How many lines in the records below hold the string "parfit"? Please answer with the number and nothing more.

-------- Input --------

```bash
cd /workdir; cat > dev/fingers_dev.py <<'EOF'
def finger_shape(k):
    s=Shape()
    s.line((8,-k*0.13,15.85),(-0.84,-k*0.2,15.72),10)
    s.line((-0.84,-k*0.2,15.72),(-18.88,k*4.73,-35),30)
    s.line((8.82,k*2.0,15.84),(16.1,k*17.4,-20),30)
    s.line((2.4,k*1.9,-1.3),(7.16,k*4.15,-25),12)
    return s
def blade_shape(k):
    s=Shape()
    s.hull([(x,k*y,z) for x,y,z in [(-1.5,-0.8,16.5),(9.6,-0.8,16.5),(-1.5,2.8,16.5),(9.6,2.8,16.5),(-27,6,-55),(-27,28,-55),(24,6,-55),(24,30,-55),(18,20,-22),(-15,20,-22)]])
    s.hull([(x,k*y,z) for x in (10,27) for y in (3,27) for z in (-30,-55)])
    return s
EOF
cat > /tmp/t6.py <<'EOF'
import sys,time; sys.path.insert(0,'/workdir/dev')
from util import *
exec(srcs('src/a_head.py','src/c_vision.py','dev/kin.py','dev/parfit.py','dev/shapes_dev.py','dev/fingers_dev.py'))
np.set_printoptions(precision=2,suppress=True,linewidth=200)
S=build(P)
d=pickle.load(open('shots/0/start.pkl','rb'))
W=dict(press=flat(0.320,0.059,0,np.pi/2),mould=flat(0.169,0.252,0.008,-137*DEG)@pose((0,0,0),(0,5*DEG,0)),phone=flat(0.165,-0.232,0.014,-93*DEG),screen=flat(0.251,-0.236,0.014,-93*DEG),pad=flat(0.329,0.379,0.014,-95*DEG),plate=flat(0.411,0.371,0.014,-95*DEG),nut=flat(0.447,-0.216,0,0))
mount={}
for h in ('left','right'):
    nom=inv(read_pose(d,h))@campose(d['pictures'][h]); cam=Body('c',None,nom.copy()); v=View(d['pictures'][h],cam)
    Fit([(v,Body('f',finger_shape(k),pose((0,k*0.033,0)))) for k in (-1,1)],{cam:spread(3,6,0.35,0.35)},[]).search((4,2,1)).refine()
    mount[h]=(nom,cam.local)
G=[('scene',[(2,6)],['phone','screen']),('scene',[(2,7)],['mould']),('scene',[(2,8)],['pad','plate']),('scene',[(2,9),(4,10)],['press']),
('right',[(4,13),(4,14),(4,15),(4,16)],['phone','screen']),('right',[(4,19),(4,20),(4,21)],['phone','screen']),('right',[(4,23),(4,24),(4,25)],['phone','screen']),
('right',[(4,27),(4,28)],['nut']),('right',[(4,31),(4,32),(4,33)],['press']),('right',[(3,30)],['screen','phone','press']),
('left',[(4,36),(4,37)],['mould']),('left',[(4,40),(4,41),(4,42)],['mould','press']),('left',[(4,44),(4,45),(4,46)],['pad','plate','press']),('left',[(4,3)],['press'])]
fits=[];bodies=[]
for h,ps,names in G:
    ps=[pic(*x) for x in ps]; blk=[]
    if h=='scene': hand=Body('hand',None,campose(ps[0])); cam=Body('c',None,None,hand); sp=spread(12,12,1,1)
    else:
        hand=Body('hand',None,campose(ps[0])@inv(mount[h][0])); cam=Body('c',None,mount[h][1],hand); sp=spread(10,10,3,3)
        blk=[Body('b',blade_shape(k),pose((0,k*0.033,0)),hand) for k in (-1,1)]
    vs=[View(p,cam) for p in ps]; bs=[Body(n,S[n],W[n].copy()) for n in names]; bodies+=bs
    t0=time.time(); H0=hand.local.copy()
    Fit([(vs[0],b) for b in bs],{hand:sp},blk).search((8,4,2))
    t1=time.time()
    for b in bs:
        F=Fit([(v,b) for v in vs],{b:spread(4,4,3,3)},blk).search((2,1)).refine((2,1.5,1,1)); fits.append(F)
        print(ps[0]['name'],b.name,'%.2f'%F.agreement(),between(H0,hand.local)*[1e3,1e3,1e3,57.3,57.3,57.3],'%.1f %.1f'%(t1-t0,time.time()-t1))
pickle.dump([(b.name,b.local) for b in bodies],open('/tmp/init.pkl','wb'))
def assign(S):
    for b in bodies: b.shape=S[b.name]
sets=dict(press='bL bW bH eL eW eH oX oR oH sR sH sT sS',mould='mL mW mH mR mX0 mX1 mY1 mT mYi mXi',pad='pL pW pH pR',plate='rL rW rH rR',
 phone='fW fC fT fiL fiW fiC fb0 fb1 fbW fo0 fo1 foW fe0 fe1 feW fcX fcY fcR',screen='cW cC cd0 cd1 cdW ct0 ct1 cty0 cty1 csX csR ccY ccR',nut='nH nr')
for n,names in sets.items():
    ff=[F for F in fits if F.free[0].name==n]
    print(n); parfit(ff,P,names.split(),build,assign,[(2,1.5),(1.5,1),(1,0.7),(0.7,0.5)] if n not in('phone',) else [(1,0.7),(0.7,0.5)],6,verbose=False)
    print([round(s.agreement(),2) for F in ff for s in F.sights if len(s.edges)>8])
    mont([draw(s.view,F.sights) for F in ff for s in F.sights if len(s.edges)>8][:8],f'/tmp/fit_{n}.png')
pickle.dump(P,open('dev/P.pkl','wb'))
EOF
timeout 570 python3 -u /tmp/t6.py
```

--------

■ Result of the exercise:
2